[Studs Terkel commencement address at Lake Forest College, 2002]

Studs Terkel speaks at the 2002 Commencement at Lake Forest College in Lake Forest, Illinois. Terkel praises the liberal arts and lessons taught through history, urging students to work toward realizing the dream of an "open society." Excerpt of a longer tape, which includes the full ceremony and footage of honorary degrees given to Deborah Leff, Carl MaultsBy and Cass R. Sunstein.

00:00Copy video clip URL S. Anthony McCann, Chairman of the Academic Affairs Committee of the college’s Board of Trustees, presents Studs Terkel as a candidate for the honorary degree of Doctor of Letters.

00:27Copy video clip URL President of Lake Forest College Stephen D. Schutt praises Terkel’s accomplishments as the first “oral historian” of his kind. “The women and the men in your books—hundreds of them across all walks of life, in every circumstance imaginable—have persuaded us that human virtue is undying,” Schutt says. “We all have stories, and we and they all matter. As you have reminded us interview after interview, there is no such thing as a blue-collar mind, no such thing as a hard-hat psyche.”

04:08Copy video clip URL Schutt comments on Terkel’s latest book, Will the Circle be Unbroken?: Reflections on Death, Rebirth and Hunger for a Faith. Schutt quotes Terkel, saying, “It is a sweet irony that my first book of the 21st century is about death. Yet these testimonies are also about life and its pricelessness. Hopefully, that’s what this book is about—death of course, but only by living its long prelude: life.” He then awards Terkel his honorary degree.

05:27Copy video clip URL Taking the podium as commencement speaker, Terkel jokes, “One of the youngest presidents this college had, Stephen Schutt, introduced to you one of the oldest geezers ever to give a commencement address.”  He begins his remarks by emphasizing the importance of the humanities, telling the graduates, “I know all of you will pursue certain professions … but unless you’re immersed in humanities which connect us with past and present, and thus gives us an idea about the future, we’re not part of a common humanity.”

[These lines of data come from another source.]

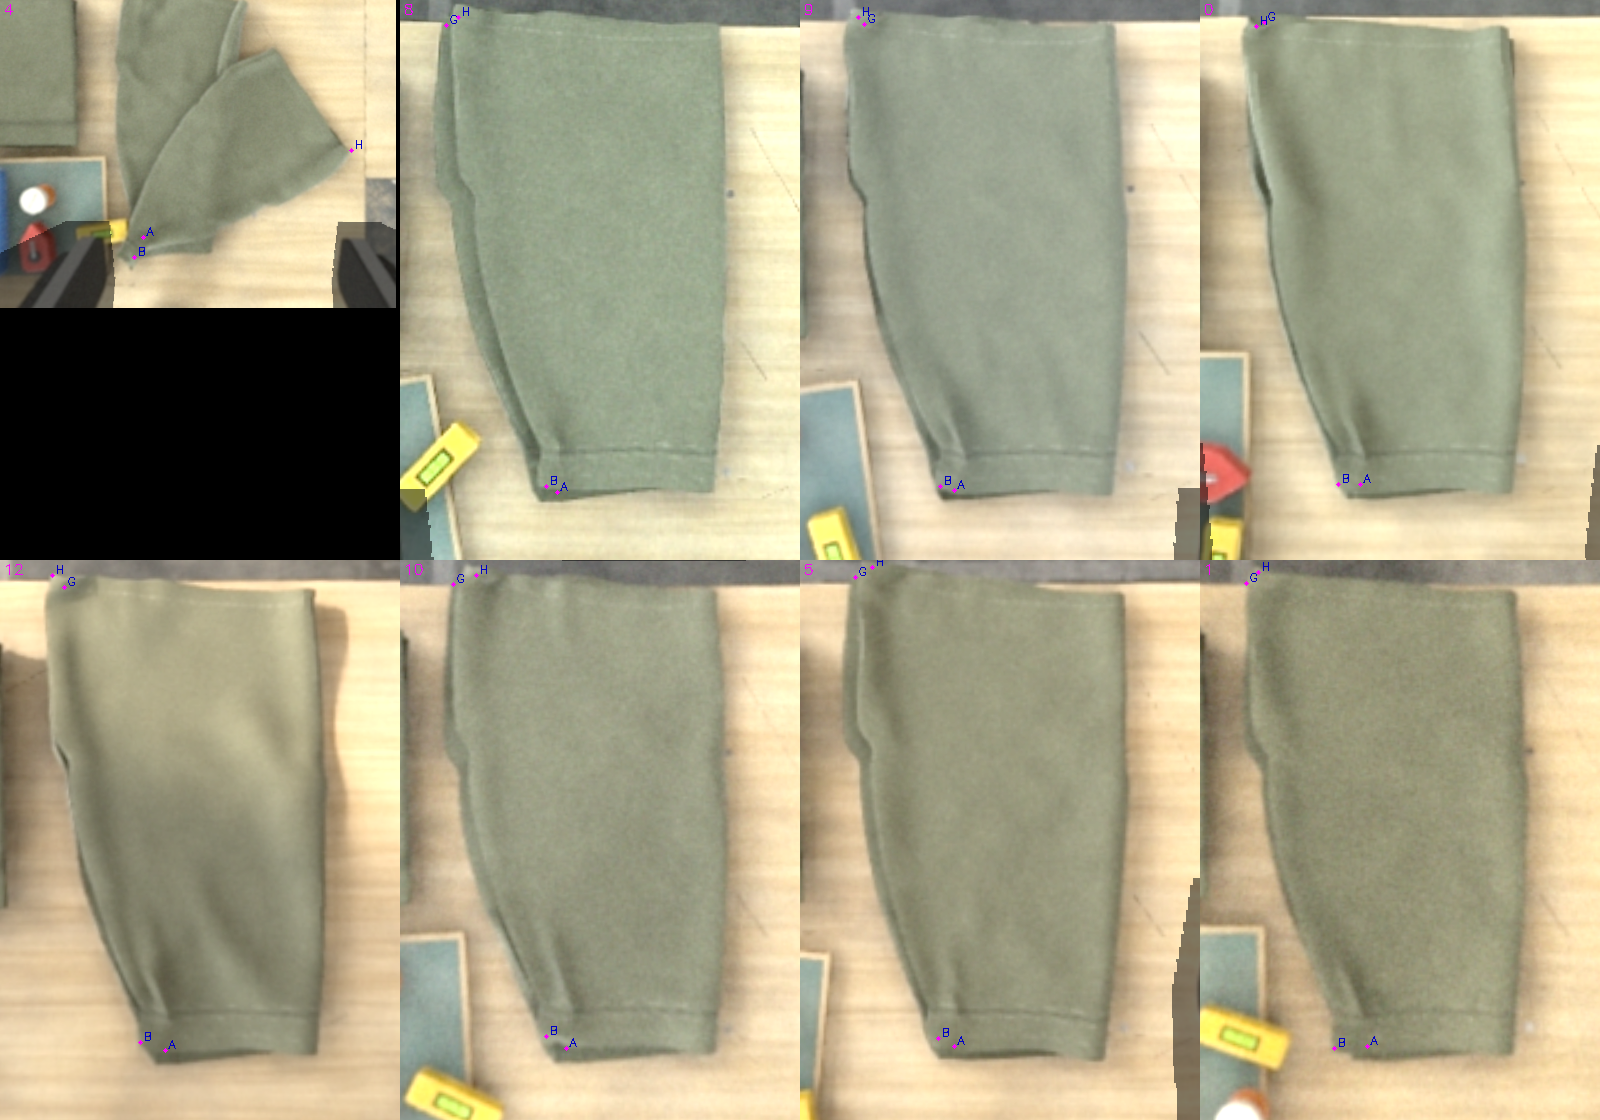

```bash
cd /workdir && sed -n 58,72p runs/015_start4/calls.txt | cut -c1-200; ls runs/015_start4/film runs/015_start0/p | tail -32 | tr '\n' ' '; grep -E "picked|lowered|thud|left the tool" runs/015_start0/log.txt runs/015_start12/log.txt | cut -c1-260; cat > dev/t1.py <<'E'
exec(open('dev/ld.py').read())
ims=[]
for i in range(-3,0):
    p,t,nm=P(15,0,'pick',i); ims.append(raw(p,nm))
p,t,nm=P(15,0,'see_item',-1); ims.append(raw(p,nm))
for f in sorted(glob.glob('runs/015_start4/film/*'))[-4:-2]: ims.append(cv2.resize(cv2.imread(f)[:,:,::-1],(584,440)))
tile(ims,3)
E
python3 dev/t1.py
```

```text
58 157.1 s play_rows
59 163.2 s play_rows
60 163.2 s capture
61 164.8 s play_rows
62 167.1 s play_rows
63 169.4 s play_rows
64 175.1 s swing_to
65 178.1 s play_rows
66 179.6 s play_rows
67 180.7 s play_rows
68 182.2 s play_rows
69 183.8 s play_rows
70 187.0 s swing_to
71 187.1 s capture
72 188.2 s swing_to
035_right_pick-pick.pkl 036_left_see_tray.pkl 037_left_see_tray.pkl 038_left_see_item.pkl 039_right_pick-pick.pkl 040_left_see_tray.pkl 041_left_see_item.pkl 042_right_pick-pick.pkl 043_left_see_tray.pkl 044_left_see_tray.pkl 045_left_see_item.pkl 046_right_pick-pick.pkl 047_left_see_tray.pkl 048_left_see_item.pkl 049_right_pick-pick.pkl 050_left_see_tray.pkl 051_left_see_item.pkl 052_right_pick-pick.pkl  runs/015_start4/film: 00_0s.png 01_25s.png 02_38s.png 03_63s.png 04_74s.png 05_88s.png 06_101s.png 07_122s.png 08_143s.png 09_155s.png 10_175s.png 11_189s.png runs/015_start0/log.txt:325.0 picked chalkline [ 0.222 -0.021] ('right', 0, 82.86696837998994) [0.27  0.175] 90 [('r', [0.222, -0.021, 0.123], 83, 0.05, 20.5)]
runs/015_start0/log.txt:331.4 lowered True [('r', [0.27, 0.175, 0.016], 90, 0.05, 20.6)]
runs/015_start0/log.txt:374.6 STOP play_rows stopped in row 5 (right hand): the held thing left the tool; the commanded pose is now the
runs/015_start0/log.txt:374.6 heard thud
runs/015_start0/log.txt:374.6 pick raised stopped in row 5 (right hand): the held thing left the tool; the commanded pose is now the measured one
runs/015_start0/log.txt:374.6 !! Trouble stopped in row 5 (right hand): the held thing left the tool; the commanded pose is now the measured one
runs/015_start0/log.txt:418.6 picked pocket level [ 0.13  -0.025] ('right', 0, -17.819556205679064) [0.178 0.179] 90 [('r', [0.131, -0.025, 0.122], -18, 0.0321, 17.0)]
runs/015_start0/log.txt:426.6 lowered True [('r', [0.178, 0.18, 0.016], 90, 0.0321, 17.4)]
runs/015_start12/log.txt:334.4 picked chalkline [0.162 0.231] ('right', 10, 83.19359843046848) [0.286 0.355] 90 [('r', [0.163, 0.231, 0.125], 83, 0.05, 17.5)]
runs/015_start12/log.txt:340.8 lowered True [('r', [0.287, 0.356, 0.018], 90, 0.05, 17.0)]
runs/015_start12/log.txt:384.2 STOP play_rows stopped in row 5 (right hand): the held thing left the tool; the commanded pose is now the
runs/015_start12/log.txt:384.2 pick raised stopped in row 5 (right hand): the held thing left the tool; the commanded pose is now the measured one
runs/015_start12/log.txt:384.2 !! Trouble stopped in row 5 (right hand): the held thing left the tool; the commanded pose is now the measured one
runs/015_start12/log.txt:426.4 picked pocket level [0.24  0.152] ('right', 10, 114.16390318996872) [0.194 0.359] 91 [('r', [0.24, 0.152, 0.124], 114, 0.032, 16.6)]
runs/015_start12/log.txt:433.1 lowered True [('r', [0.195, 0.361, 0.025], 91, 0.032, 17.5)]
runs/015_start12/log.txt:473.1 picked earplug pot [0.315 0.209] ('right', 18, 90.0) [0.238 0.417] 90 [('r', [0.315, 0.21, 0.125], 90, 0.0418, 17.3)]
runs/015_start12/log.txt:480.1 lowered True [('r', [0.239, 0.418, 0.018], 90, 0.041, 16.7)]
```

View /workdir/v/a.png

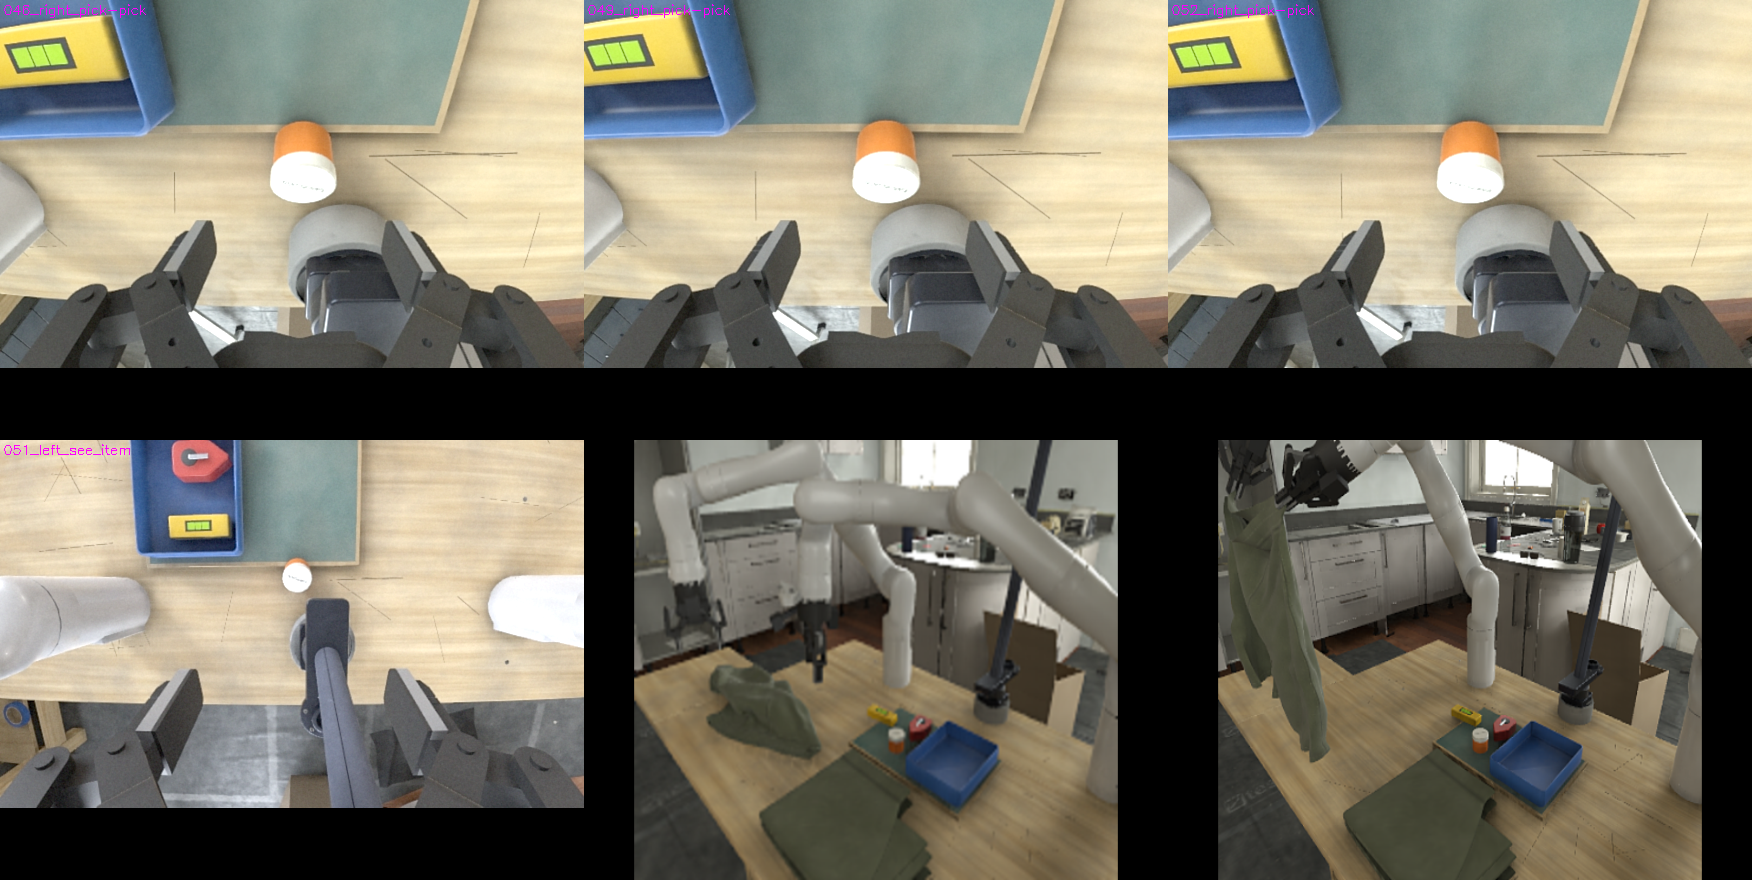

07:57Copy video clip URL Terkel quotes the address given at his own graduation from the University of Chicago Law School, by former University President Robert Maynard Hutchins. “The purpose of higher education is to unsettle young men and women, to inflame their intellects,” he says in part. “You are closer to the truth now than you ever will be again. Don’t let practical men surrender your ideals.”

09:08Copy video clip URL Terkel shares a brief anecdote about his vocal struggles against communist witch hunts in the era of McCarthyism. His friend, legendary gospel singer Mahalia Jackson, once said of him, “Studs, you got such a big mouth, you should’ve been a preacher.”

10:30Copy video clip URL Terkel begins his “sermon” with an impromptu decision to change the topic of his remarks. Instead of speaking on “The Need to Ask Why” as he planned, he talks about “The Greatest Generation?” He posits that the young people of the 1960s constitute true “greatest generation.” Without their struggles in the civil rights and feminist movements, he says, the ethnically diverse group of men and women graduates wouldn’t possibly be gathered before him today.

13:25Copy video clip URL “You are faced with something fascinating and terrifying, and at the same time exhilarating,” he says to the graduates, referencing the events of September 11. “I love to quote Albert Einstein. You know why? Nobody dares contradict me. When Albert Einstein heard that the atom bomb, exponentially the most explosive ever destructive event was dropped on humans, he tore his hair. And then he said, ‘Ever since that day, ever since the atom was split, the world has changed irreparably except one thing—the way we think.’ And that’s where the humanities come into the picture. We must think anew and independently,” Terkel says, challenging the students to become thoughtful Americans.

17:49Copy video clip URL “My hope, not only mine but [of] all of my contemporaries, is in you,” he says in closing, remarking that even though man can wage wars capable of sending humanity back to the neanderthal age, “that need not be, and I know it will not be because of you.”

18:46Copy video clip URL “I’m going to end, again plagiarizing,” Terkel jokes, quoting chaplain and peace activist William Sloan Coffin, Jr.’s invocation at a Yale University commencement. “As we leave this hall, let there be young men and women for whom the complexity of issues only serves their zeal to deal with them … so that we may have in the world a little more truth, a little more justice, a little more beauty that wouldn’t have been had we not loved the world enough to quarrel with it for what it is not but still can be,” he reads. “Take our hearts and set them on fire.” He receives a standing ovation.